Pursuant to the Refinancing Agreement, if the Second Closing had occurred, the Promissory Note would have been cancelled and replaced by two Subordinated Notes in the aggregate amount of $15 million. SFAC also would have been released from its obligations under the Stock Pledge Agreement. But, if no Second Closing occurred, the Refinancing Agreement provided that the Promissory Note would be due on August 14, 1993.

The First Closing occurred on schedule in May 1990 and the principal amount of the Note was reduced to $15 million. But the Settlement Agreement, the prerequisite for a Second Closing, never became effective. SFAC contends this was due to SSMC's "lack of good faith efforts" to obtain bank approval as required in the Settlement Agreement. Brief of Appellants at 29. Regardless of the reason, with no "Effective Date of the Settlement Agreement," the Second Closing under the Refinancing Agreement never occurred. As a result, SFAC was not released from its obligations under the original Promissory Note.

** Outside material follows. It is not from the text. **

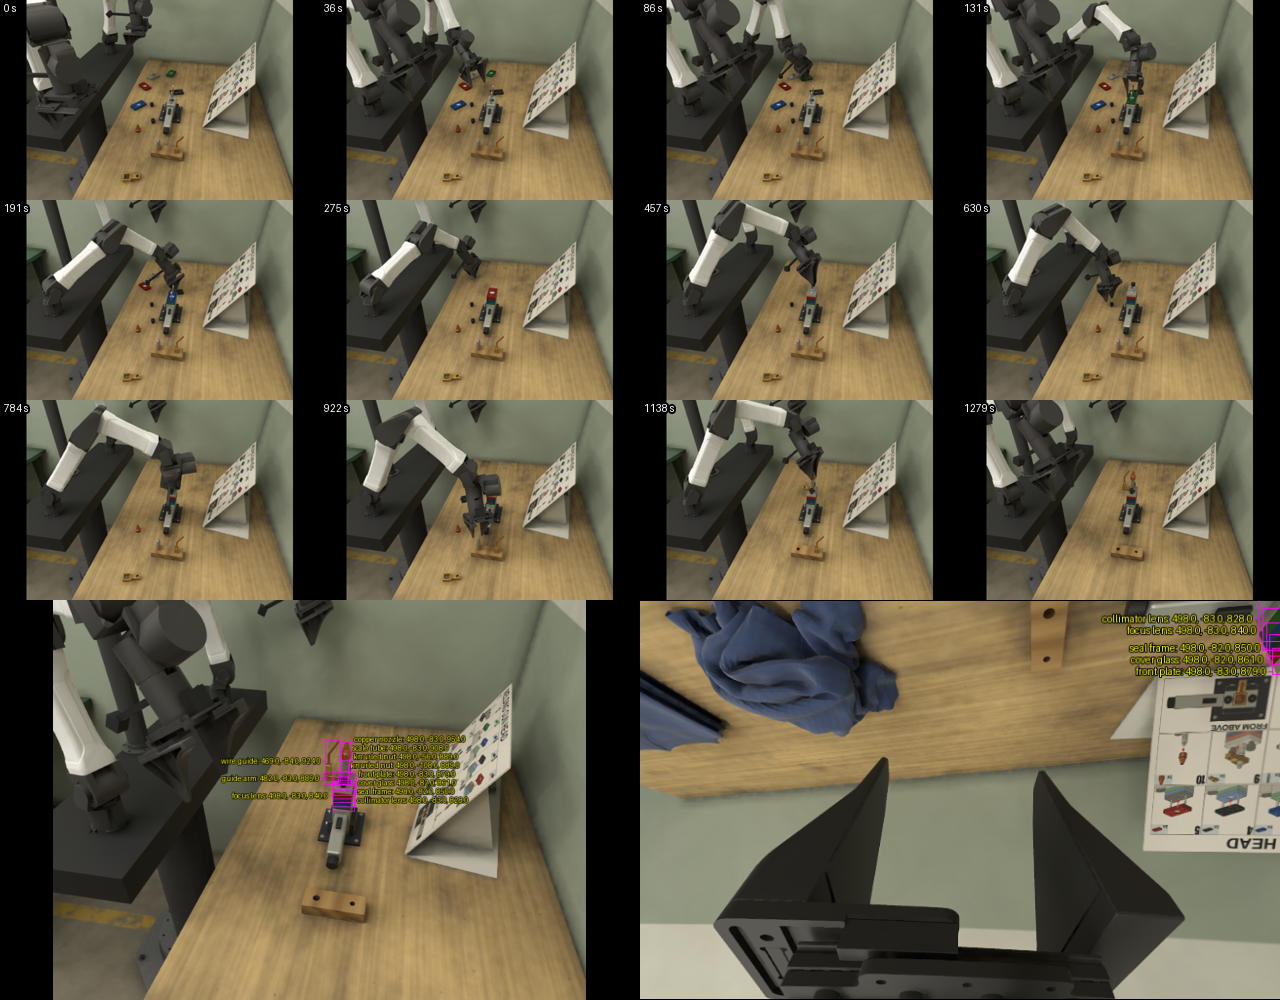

In the fall of 1991, the board of SFC(Del.), consisting of Bilzerian and Steffen, formed a subsidiary, Singer Furniture Company of Virginia (SFC(Va.)). Bilzerian and Steffen became board members of that subsidiary. After merging SFC(Del.) into SFC(Va.), they dissolved SFC(Del.). Although SSMC was the record owner of, and held a valid stock certificate for, all of the outstanding SFC(Del.) stock, and despite the fact that SFAC had pledged not to dispose of the collateral under the Stock Pledge Agreement, SFAC exchanged the pledged shares for 4,000,000 shares of SFC(Va.) stock. The SFC(Va.) board, consisting of Steffen and Bilzerian, then voted to redeem 3,900,000 of these 4,000,000 shares held by SFAC. A new share certificate was issued to SFAC for 100,000 shares. SFC(Va.) subsequently redeemed these shares and issued new shares in the name of individual members of the Board of Directors of SFC(Va.). When all transactions were completed, reportedly 84 percent of the stock was held by Steffen, and SSMC's security interest was eliminated.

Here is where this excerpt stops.